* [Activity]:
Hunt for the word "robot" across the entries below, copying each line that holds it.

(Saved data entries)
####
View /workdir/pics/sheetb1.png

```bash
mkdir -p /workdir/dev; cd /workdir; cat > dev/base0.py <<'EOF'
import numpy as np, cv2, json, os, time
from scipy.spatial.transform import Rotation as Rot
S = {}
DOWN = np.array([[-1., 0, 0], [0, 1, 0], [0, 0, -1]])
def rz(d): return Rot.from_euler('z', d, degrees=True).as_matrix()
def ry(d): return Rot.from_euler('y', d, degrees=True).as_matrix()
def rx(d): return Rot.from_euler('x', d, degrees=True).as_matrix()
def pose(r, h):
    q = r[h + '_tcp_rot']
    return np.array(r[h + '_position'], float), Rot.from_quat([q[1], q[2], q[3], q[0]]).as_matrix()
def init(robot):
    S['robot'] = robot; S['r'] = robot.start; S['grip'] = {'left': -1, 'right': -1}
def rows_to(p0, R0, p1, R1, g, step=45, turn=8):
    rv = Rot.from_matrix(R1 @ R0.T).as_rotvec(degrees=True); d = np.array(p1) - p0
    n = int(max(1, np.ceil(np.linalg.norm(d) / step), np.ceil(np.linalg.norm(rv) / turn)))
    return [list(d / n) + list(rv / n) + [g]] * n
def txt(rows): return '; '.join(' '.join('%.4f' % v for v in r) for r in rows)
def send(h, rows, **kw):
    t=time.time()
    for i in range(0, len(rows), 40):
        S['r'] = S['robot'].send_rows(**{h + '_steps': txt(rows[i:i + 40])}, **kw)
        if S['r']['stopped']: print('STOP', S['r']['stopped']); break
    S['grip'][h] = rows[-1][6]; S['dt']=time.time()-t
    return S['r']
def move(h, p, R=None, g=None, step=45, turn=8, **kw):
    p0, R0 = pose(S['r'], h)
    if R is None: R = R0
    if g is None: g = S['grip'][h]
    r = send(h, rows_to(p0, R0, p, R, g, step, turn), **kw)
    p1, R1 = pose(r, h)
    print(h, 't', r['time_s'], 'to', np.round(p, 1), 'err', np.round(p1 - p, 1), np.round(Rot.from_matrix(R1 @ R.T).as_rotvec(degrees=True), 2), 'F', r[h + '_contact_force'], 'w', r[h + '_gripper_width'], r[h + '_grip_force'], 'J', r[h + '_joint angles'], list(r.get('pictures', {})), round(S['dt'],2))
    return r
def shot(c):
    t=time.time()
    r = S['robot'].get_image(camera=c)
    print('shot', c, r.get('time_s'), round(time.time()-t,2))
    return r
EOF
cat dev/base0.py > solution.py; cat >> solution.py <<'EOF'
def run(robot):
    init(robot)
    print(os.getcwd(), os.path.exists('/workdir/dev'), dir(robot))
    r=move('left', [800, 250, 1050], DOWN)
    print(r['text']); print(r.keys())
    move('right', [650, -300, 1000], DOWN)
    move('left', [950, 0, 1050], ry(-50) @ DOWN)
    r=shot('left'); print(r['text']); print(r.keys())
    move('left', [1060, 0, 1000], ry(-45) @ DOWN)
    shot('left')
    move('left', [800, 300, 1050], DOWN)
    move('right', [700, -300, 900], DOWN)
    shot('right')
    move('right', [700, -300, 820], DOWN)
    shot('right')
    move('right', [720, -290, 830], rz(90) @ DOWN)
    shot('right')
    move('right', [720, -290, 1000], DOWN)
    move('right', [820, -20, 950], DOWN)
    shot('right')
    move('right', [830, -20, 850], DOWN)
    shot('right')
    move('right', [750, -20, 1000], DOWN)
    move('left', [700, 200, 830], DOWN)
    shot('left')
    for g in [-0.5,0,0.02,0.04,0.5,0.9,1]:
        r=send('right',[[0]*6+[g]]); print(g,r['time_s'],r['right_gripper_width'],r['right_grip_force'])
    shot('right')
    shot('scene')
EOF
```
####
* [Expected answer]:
def init(robot):
    S['robot'] = robot; S['r'] = robot.start; S['grip'] = {'left': -1, 'right': -1}
        S['r'] = S['robot'].send_rows(**{h + '_steps': txt(rows[i:i + 40])}, **kw)
    r = S['robot'].get_image(camera=c)
def run(robot):
    init(robot)
    print(os.getcwd(), os.path.exists('/workdir/dev'), dir(robot))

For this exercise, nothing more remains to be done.